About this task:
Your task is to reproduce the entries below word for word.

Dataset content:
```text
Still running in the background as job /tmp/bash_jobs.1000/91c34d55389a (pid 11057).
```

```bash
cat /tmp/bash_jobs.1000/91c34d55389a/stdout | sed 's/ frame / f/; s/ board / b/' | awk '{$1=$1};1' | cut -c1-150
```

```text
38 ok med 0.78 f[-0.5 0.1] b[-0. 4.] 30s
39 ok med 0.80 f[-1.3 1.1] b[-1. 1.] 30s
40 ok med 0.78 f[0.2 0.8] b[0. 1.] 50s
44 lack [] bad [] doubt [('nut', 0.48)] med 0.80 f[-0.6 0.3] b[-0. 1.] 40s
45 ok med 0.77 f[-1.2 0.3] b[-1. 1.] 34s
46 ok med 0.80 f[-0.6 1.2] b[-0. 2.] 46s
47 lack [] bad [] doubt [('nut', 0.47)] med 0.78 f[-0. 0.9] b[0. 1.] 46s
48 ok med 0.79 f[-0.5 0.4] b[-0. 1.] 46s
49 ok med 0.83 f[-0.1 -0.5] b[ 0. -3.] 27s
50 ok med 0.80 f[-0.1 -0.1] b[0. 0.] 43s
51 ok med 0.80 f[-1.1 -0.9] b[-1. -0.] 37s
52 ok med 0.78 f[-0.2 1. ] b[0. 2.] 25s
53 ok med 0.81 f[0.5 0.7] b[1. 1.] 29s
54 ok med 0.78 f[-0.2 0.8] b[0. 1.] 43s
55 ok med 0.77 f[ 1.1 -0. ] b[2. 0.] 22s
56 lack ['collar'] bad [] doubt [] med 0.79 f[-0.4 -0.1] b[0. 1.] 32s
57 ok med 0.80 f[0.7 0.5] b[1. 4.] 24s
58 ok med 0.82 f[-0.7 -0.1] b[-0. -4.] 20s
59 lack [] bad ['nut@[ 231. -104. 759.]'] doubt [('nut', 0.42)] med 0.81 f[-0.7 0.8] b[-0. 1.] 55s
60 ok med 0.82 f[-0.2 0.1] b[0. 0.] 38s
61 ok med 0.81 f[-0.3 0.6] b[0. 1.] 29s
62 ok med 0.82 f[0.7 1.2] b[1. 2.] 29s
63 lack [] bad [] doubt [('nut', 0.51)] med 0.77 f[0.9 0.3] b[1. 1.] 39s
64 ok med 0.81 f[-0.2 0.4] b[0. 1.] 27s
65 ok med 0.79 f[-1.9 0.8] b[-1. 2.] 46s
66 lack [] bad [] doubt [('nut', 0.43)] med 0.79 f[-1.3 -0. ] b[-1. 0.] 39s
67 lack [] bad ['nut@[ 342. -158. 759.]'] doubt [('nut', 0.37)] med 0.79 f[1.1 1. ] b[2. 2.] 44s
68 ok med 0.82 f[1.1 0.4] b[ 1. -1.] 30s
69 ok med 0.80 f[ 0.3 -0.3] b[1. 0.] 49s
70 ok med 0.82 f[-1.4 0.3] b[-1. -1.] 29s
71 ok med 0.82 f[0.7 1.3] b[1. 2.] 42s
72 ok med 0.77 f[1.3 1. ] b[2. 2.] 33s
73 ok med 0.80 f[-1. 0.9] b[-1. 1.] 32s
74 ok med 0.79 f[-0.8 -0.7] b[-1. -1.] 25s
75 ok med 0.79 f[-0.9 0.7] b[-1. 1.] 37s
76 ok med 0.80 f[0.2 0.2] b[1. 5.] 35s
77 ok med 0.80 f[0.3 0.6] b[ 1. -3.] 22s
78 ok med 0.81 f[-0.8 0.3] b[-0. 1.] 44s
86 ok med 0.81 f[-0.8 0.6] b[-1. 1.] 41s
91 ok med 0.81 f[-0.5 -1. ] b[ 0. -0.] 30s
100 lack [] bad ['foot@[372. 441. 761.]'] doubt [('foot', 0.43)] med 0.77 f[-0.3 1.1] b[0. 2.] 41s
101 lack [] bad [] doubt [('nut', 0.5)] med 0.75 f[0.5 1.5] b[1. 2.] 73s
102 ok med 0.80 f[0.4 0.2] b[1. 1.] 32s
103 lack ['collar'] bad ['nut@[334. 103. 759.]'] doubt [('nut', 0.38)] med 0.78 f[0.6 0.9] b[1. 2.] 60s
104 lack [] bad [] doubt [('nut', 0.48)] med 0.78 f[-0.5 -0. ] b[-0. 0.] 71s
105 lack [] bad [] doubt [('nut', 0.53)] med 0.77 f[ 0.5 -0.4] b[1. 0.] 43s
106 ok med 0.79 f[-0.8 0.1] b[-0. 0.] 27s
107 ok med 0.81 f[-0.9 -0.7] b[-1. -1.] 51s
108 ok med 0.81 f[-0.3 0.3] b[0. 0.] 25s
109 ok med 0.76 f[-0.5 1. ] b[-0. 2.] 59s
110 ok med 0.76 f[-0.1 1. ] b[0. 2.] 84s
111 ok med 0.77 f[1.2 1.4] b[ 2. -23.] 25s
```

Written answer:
```text
Still running in the background as job /tmp/bash_jobs.1000/91c34d55389a (pid 11057).
```

```bash
cat /tmp/bash_jobs.1000/91c34d55389a/stdout | sed 's/ frame / f/; s/ board / b/' | awk '{$1=$1};1' | cut -c1-150
```

```text
38 ok med 0.78 f[-0.5 0.1] b[-0. 4.] 30s
39 ok med 0.80 f[-1.3 1.1] b[-1. 1.] 30s
40 ok med 0.78 f[0.2 0.8] b[0. 1.] 50s
44 lack [] bad [] doubt [('nut', 0.48)] med 0.80 f[-0.6 0.3] b[-0. 1.] 40s
45 ok med 0.77 f[-1.2 0.3] b[-1. 1.] 34s
46 ok med 0.80 f[-0.6 1.2] b[-0. 2.] 46s
47 lack [] bad [] doubt [('nut', 0.47)] med 0.78 f[-0. 0.9] b[0. 1.] 46s
48 ok med 0.79 f[-0.5 0.4] b[-0. 1.] 46s
49 ok med 0.83 f[-0.1 -0.5] b[ 0. -3.] 27s
50 ok med 0.80 f[-0.1 -0.1] b[0. 0.] 43s
51 ok med 0.80 f[-1.1 -0.9] b[-1. -0.] 37s
52 ok med 0.78 f[-0.2 1. ] b[0. 2.] 25s
53 ok med 0.81 f[0.5 0.7] b[1. 1.] 29s
54 ok med 0.78 f[-0.2 0.8] b[0. 1.] 43s
55 ok med 0.77 f[ 1.1 -0. ] b[2. 0.] 22s
56 lack ['collar'] bad [] doubt [] med 0.79 f[-0.4 -0.1] b[0. 1.] 32s
57 ok med 0.80 f[0.7 0.5] b[1. 4.] 24s
58 ok med 0.82 f[-0.7 -0.1] b[-0. -4.] 20s
59 lack [] bad ['nut@[ 231. -104. 759.]'] doubt [('nut', 0.42)] med 0.81 f[-0.7 0.8] b[-0. 1.] 55s
60 ok med 0.82 f[-0.2 0.1] b[0. 0.] 38s
61 ok med 0.81 f[-0.3 0.6] b[0. 1.] 29s
62 ok med 0.82 f[0.7 1.2] b[1. 2.] 29s
63 lack [] bad [] doubt [('nut', 0.51)] med 0.77 f[0.9 0.3] b[1. 1.] 39s
64 ok med 0.81 f[-0.2 0.4] b[0. 1.] 27s
65 ok med 0.79 f[-1.9 0.8] b[-1. 2.] 46s
66 lack [] bad [] doubt [('nut', 0.43)] med 0.79 f[-1.3 -0. ] b[-1. 0.] 39s
67 lack [] bad ['nut@[ 342. -158. 759.]'] doubt [('nut', 0.37)] med 0.79 f[1.1 1. ] b[2. 2.] 44s
68 ok med 0.82 f[1.1 0.4] b[ 1. -1.] 30s
69 ok med 0.80 f[ 0.3 -0.3] b[1. 0.] 49s
70 ok med 0.82 f[-1.4 0.3] b[-1. -1.] 29s
71 ok med 0.82 f[0.7 1.3] b[1. 2.] 42s
72 ok med 0.77 f[1.3 1. ] b[2. 2.] 33s
73 ok med 0.80 f[-1. 0.9] b[-1. 1.] 32s
74 ok med 0.79 f[-0.8 -0.7] b[-1. -1.] 25s
75 ok med 0.79 f[-0.9 0.7] b[-1. 1.] 37s
76 ok med 0.80 f[0.2 0.2] b[1. 5.] 35s
77 ok med 0.80 f[0.3 0.6] b[ 1. -3.] 22s
78 ok med 0.81 f[-0.8 0.3] b[-0. 1.] 44s
86 ok med 0.81 f[-0.8 0.6] b[-1. 1.] 41s
91 ok med 0.81 f[-0.5 -1. ] b[ 0. -0.] 30s
100 lack [] bad ['foot@[372. 441. 761.]'] doubt [('foot', 0.43)] med 0.77 f[-0.3 1.1] b[0. 2.] 41s
101 lack [] bad [] doubt [('nut', 0.5)] med 0.75 f[0.5 1.5] b[1. 2.] 73s
102 ok med 0.80 f[0.4 0.2] b[1. 1.] 32s
103 lack ['collar'] bad ['nut@[334. 103. 759.]'] doubt [('nut', 0.38)] med 0.78 f[0.6 0.9] b[1. 2.] 60s
104 lack [] bad [] doubt [('nut', 0.48)] med 0.78 f[-0.5 -0. ] b[-0. 0.] 71s
105 lack [] bad [] doubt [('nut', 0.53)] med 0.77 f[ 0.5 -0.4] b[1. 0.] 43s
106 ok med 0.79 f[-0.8 0.1] b[-0. 0.] 27s
107 ok med 0.81 f[-0.9 -0.7] b[-1. -1.] 51s
108 ok med 0.81 f[-0.3 0.3] b[0. 0.] 25s
109 ok med 0.76 f[-0.5 1. ] b[-0. 2.] 59s
110 ok med 0.76 f[-0.1 1. ] b[0. 2.] 84s
111 ok med 0.77 f[1.2 1.4] b[ 2. -23.] 25s
```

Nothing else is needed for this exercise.